Beyond BBDO, Allen is widely recognized as an advocate for advertising agencies and their unique ability to build enduring brands for clients. He has been involved in a broad range of industry associations and activities. He was president of the jury at the 1991 International Advertising Festival of Cannes, considered the most prestigious of the industry award shows. He has served on the boards of directors of both the American Association of Advertising Agencies and the International Advertising Association. Allen has also been on the board, the executive committee, and the creative review committee of the Ad Council, the foremost producer of philanthropic and social responsibility advertising.
In addition, Allen was vice chairman and a founding member of The Partnership for Drug-Free Kids (formally The Partnership for a Drug-Free America) and a member of its board and executive committee. He also served as chairman of its creative review committee from its inception in 1986 through 2017. When the Partnership subsequently merged with the Center on Addiction, he was elected to that board on which he continues to serve.
Since retiring, Allen joined the Board of Trustees of the Connecticut Chapter of The Nature Conservancy, becoming a vice chairman and chairman. He serves on the Board of Trustees of the Lyme Academy of Fine Arts, the board of American Friends of IDC (Interdisciplinary Center Herzliya, Israel’s only non-state-supported university), and was a board member of Business for Diplomatic Action, an organization dedicated to promoting positive perceptions of America globally through public diplomacy. He has been a consultant to the Democratic National Committee and the U.S. State Department, and is a marketing and communications advisor to a variety of business and philanthropic organizations.

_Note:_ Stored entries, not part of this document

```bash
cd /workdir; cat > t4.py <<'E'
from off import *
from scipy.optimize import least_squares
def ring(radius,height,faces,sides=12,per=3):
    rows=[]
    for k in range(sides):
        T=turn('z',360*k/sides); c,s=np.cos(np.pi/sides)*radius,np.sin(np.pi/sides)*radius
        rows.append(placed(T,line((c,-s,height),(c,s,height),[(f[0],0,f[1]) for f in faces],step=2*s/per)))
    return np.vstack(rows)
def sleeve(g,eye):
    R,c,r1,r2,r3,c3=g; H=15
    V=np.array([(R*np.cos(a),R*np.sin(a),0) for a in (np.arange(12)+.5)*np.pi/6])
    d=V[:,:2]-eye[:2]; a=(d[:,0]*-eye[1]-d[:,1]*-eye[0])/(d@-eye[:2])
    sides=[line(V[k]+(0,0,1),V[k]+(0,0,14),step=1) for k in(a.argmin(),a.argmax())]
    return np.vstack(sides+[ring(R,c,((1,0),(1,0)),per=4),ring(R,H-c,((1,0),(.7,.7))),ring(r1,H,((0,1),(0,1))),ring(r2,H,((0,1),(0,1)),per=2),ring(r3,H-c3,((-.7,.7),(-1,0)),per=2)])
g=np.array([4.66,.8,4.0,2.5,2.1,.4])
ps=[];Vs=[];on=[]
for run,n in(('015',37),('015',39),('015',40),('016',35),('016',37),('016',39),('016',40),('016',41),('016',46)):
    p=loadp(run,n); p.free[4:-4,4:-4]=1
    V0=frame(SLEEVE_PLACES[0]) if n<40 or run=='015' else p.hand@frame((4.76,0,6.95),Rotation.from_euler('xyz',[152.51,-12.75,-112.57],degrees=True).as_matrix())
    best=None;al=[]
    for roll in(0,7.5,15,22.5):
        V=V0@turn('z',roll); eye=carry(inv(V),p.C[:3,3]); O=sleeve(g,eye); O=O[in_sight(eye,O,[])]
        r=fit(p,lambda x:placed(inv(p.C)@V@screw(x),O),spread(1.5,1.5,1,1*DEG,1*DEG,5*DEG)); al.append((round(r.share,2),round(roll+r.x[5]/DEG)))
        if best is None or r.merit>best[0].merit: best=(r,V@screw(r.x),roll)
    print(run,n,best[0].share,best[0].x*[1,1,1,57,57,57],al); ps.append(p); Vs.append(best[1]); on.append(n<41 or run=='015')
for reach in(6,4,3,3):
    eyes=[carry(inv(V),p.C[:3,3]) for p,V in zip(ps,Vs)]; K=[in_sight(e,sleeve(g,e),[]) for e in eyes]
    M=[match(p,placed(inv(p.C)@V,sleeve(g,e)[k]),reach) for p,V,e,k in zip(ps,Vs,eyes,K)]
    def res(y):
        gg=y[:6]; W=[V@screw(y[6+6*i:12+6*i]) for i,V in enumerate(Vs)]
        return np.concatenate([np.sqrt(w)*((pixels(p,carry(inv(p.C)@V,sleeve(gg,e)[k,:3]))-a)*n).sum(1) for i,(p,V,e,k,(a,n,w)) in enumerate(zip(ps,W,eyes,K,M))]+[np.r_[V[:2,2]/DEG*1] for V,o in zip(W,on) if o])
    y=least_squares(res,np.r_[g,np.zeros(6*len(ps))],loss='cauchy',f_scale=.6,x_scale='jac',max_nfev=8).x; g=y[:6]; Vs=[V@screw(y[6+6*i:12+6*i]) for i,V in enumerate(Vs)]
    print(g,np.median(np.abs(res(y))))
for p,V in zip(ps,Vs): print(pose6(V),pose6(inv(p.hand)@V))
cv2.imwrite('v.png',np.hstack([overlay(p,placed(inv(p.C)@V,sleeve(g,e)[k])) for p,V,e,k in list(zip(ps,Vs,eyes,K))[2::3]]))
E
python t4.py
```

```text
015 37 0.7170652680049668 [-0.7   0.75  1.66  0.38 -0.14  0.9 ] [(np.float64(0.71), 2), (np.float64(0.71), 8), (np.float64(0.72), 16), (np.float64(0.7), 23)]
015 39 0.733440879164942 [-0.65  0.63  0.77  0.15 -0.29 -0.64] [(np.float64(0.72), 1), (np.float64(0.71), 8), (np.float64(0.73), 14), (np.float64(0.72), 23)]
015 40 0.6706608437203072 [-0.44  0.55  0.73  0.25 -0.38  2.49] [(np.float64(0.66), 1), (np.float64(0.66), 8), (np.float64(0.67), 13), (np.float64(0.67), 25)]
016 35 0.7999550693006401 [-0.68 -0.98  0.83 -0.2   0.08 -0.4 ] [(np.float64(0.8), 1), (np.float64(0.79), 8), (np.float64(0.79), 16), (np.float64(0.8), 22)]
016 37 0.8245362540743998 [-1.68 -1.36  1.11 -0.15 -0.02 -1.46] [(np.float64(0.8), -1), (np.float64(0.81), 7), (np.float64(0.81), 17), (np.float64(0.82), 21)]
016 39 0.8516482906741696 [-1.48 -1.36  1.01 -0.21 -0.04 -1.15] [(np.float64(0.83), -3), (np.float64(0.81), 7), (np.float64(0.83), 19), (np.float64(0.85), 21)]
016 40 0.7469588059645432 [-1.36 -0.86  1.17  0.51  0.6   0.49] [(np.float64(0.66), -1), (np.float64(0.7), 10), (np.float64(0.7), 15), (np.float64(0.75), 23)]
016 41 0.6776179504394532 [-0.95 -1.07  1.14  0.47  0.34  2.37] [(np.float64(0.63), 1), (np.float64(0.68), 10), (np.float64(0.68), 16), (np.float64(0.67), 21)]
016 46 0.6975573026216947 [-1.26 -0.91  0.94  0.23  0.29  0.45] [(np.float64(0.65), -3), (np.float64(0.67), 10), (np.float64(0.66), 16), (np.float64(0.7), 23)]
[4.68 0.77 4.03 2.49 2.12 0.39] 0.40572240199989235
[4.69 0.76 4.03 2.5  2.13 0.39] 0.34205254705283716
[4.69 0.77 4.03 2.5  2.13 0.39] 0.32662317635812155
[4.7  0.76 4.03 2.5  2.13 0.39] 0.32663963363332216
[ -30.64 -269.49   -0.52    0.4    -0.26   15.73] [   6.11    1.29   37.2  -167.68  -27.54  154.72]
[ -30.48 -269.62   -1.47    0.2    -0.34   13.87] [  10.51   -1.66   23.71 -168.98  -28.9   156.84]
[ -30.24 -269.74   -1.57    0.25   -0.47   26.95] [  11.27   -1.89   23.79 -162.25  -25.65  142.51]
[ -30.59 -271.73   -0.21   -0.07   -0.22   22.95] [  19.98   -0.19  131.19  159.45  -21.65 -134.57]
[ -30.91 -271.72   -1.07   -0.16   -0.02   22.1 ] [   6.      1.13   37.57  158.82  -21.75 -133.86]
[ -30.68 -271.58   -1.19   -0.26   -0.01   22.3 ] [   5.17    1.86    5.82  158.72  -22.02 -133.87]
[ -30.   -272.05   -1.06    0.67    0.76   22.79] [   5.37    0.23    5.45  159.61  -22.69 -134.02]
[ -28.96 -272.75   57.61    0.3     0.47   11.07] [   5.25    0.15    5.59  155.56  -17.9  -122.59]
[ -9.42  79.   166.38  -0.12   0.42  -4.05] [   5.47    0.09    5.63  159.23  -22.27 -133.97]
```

Finally, Allen has written a book entitled Funny Business: Moguls, Mobsters, Megastars and the Mad, Mad World of the Ad Game, published in 2006 — a collection of humorous stories from his experiences in the world of advertising and business.
Allen was born March 14, 1939 in New York City and graduated from Columbia College. He served in the U.S. Naval Air Reserve, taught at Brooklyn College, and worked as a copywriter at J.B. Rundle Advertising, a business-to-business agency, before joining BBDO.
He is married, has four children, three grandchildren, many grandpups, grandcats, and a wide variety of feathered and reptilian others. He divides his time between Lyme, Connecticut, New York City, Park City, Utah and traveling, as he put it, to the many places he has been but never seen.